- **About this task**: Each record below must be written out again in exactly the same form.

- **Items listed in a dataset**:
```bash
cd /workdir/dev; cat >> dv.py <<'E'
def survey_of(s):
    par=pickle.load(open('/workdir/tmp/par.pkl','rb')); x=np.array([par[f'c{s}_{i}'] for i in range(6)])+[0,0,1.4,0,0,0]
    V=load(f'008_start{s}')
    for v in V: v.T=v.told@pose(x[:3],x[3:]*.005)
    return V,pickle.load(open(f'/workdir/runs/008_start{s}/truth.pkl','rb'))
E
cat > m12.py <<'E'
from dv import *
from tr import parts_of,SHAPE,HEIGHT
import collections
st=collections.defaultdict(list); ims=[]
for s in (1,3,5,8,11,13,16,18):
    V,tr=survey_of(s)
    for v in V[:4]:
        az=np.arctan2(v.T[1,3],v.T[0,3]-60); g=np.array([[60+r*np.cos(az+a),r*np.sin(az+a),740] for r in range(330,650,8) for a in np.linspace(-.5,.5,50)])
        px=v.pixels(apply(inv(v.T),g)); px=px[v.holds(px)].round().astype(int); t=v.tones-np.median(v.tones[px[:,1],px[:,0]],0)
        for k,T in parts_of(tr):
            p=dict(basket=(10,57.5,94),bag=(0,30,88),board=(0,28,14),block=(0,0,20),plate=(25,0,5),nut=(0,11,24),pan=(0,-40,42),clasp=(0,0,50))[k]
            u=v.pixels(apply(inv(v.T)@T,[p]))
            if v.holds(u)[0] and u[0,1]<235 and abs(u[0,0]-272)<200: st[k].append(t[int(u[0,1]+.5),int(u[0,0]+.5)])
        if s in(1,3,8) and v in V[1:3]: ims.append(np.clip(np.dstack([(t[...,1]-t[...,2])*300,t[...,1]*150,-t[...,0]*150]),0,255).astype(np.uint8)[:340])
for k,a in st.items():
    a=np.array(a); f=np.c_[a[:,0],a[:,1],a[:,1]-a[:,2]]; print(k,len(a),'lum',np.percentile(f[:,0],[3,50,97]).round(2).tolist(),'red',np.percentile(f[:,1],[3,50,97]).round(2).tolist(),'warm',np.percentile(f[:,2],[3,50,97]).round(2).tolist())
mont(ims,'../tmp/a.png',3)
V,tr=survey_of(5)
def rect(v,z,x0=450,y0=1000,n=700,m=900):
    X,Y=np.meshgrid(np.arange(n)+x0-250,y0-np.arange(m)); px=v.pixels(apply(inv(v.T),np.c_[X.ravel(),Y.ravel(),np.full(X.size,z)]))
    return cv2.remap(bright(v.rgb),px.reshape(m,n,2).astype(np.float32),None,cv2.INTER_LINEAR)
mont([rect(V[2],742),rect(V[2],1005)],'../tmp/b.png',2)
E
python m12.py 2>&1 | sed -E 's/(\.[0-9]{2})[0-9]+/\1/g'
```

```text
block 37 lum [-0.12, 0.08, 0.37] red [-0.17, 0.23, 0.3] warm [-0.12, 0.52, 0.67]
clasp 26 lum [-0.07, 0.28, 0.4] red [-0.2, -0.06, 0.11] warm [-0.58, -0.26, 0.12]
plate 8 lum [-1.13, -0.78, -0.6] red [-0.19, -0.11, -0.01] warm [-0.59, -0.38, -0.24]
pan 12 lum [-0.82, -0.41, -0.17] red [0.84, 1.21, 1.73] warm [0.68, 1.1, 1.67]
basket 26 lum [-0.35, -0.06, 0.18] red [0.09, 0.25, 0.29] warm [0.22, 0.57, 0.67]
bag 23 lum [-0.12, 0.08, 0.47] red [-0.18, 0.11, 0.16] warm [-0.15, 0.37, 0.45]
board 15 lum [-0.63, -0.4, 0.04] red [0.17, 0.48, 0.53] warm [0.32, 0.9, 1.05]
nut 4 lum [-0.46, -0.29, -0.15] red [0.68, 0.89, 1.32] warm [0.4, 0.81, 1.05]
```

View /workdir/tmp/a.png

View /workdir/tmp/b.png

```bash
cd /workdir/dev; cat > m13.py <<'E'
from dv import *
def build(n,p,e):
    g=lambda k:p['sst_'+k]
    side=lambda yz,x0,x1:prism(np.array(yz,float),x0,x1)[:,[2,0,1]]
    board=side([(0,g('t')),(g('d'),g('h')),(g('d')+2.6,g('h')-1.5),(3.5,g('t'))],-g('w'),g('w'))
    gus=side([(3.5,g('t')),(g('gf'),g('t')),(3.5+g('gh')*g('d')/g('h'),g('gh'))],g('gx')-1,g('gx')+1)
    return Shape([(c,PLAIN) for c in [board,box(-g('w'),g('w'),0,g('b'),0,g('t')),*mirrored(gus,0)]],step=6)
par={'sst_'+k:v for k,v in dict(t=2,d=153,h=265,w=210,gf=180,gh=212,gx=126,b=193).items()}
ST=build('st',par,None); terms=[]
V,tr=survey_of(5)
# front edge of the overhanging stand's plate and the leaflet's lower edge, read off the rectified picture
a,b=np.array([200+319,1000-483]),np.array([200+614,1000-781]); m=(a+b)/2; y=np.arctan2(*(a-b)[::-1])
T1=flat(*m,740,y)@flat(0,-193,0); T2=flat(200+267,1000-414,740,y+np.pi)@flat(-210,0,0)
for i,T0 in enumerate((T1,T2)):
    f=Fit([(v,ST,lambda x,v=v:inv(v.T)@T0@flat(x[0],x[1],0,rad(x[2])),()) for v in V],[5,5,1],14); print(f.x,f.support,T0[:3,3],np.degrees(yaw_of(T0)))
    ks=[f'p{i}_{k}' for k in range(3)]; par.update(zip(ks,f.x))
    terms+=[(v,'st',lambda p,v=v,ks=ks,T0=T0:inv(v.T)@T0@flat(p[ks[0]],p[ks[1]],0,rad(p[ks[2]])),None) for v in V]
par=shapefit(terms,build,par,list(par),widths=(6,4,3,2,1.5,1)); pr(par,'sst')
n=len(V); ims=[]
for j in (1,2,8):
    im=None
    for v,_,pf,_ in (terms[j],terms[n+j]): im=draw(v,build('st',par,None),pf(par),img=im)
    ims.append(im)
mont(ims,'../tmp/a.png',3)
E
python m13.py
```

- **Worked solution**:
```bash
cd /workdir/dev; cat >> dv.py <<'E'
def survey_of(s):
    par=pickle.load(open('/workdir/tmp/par.pkl','rb')); x=np.array([par[f'c{s}_{i}'] for i in range(6)])+[0,0,1.4,0,0,0]
    V=load(f'008_start{s}')
    for v in V: v.T=v.told@pose(x[:3],x[3:]*.005)
    return V,pickle.load(open(f'/workdir/runs/008_start{s}/truth.pkl','rb'))
E
cat > m12.py <<'E'
from dv import *
from tr import parts_of,SHAPE,HEIGHT
import collections
st=collections.defaultdict(list); ims=[]
for s in (1,3,5,8,11,13,16,18):
    V,tr=survey_of(s)
    for v in V[:4]:
        az=np.arctan2(v.T[1,3],v.T[0,3]-60); g=np.array([[60+r*np.cos(az+a),r*np.sin(az+a),740] for r in range(330,650,8) for a in np.linspace(-.5,.5,50)])
        px=v.pixels(apply(inv(v.T),g)); px=px[v.holds(px)].round().astype(int); t=v.tones-np.median(v.tones[px[:,1],px[:,0]],0)
        for k,T in parts_of(tr):
            p=dict(basket=(10,57.5,94),bag=(0,30,88),board=(0,28,14),block=(0,0,20),plate=(25,0,5),nut=(0,11,24),pan=(0,-40,42),clasp=(0,0,50))[k]
            u=v.pixels(apply(inv(v.T)@T,[p]))
            if v.holds(u)[0] and u[0,1]<235 and abs(u[0,0]-272)<200: st[k].append(t[int(u[0,1]+.5),int(u[0,0]+.5)])
        if s in(1,3,8) and v in V[1:3]: ims.append(np.clip(np.dstack([(t[...,1]-t[...,2])*300,t[...,1]*150,-t[...,0]*150]),0,255).astype(np.uint8)[:340])
for k,a in st.items():
    a=np.array(a); f=np.c_[a[:,0],a[:,1],a[:,1]-a[:,2]]; print(k,len(a),'lum',np.percentile(f[:,0],[3,50,97]).round(2).tolist(),'red',np.percentile(f[:,1],[3,50,97]).round(2).tolist(),'warm',np.percentile(f[:,2],[3,50,97]).round(2).tolist())
mont(ims,'../tmp/a.png',3)
V,tr=survey_of(5)
def rect(v,z,x0=450,y0=1000,n=700,m=900):
    X,Y=np.meshgrid(np.arange(n)+x0-250,y0-np.arange(m)); px=v.pixels(apply(inv(v.T),np.c_[X.ravel(),Y.ravel(),np.full(X.size,z)]))
    return cv2.remap(bright(v.rgb),px.reshape(m,n,2).astype(np.float32),None,cv2.INTER_LINEAR)
mont([rect(V[2],742),rect(V[2],1005)],'../tmp/b.png',2)
E
python m12.py 2>&1 | sed -E 's/(\.[0-9]{2})[0-9]+/\1/g'
```

```text
block 37 lum [-0.12, 0.08, 0.37] red [-0.17, 0.23, 0.3] warm [-0.12, 0.52, 0.67]
clasp 26 lum [-0.07, 0.28, 0.4] red [-0.2, -0.06, 0.11] warm [-0.58, -0.26, 0.12]
plate 8 lum [-1.13, -0.78, -0.6] red [-0.19, -0.11, -0.01] warm [-0.59, -0.38, -0.24]
pan 12 lum [-0.82, -0.41, -0.17] red [0.84, 1.21, 1.73] warm [0.68, 1.1, 1.67]
basket 26 lum [-0.35, -0.06, 0.18] red [0.09, 0.25, 0.29] warm [0.22, 0.57, 0.67]
bag 23 lum [-0.12, 0.08, 0.47] red [-0.18, 0.11, 0.16] warm [-0.15, 0.37, 0.45]
board 15 lum [-0.63, -0.4, 0.04] red [0.17, 0.48, 0.53] warm [0.32, 0.9, 1.05]
nut 4 lum [-0.46, -0.29, -0.15] red [0.68, 0.89, 1.32] warm [0.4, 0.81, 1.05]
```

View /workdir/tmp/a.png

View /workdir/tmp/b.png

```bash
cd /workdir/dev; cat > m13.py <<'E'
from dv import *
def build(n,p,e):
    g=lambda k:p['sst_'+k]
    side=lambda yz,x0,x1:prism(np.array(yz,float),x0,x1)[:,[2,0,1]]
    board=side([(0,g('t')),(g('d'),g('h')),(g('d')+2.6,g('h')-1.5),(3.5,g('t'))],-g('w'),g('w'))
    gus=side([(3.5,g('t')),(g('gf'),g('t')),(3.5+g('gh')*g('d')/g('h'),g('gh'))],g('gx')-1,g('gx')+1)
    return Shape([(c,PLAIN) for c in [board,box(-g('w'),g('w'),0,g('b'),0,g('t')),*mirrored(gus,0)]],step=6)
par={'sst_'+k:v for k,v in dict(t=2,d=153,h=265,w=210,gf=180,gh=212,gx=126,b=193).items()}
ST=build('st',par,None); terms=[]
V,tr=survey_of(5)
# front edge of the overhanging stand's plate and the leaflet's lower edge, read off the rectified picture
a,b=np.array([200+319,1000-483]),np.array([200+614,1000-781]); m=(a+b)/2; y=np.arctan2(*(a-b)[::-1])
T1=flat(*m,740,y)@flat(0,-193,0); T2=flat(200+267,1000-414,740,y+np.pi)@flat(-210,0,0)
for i,T0 in enumerate((T1,T2)):
    f=Fit([(v,ST,lambda x,v=v:inv(v.T)@T0@flat(x[0],x[1],0,rad(x[2])),()) for v in V],[5,5,1],14); print(f.x,f.support,T0[:3,3],np.degrees(yaw_of(T0)))
    ks=[f'p{i}_{k}' for k in range(3)]; par.update(zip(ks,f.x))
    terms+=[(v,'st',lambda p,v=v,ks=ks,T0=T0:inv(v.T)@T0@flat(p[ks[0]],p[ks[1]],0,rad(p[ks[2]])),None) for v in V]
par=shapefit(terms,build,par,list(par),widths=(6,4,3,2,1.5,1)); pr(par,'sst')
n=len(V); ims=[]
for j in (1,2,8):
    im=None
    for v,_,pf,_ in (terms[j],terms[n+j]): im=draw(v,build('st',par,None),pf(par),img=im)
    ims.append(im)
mont(ims,'../tmp/a.png',3)
E
python m13.py
```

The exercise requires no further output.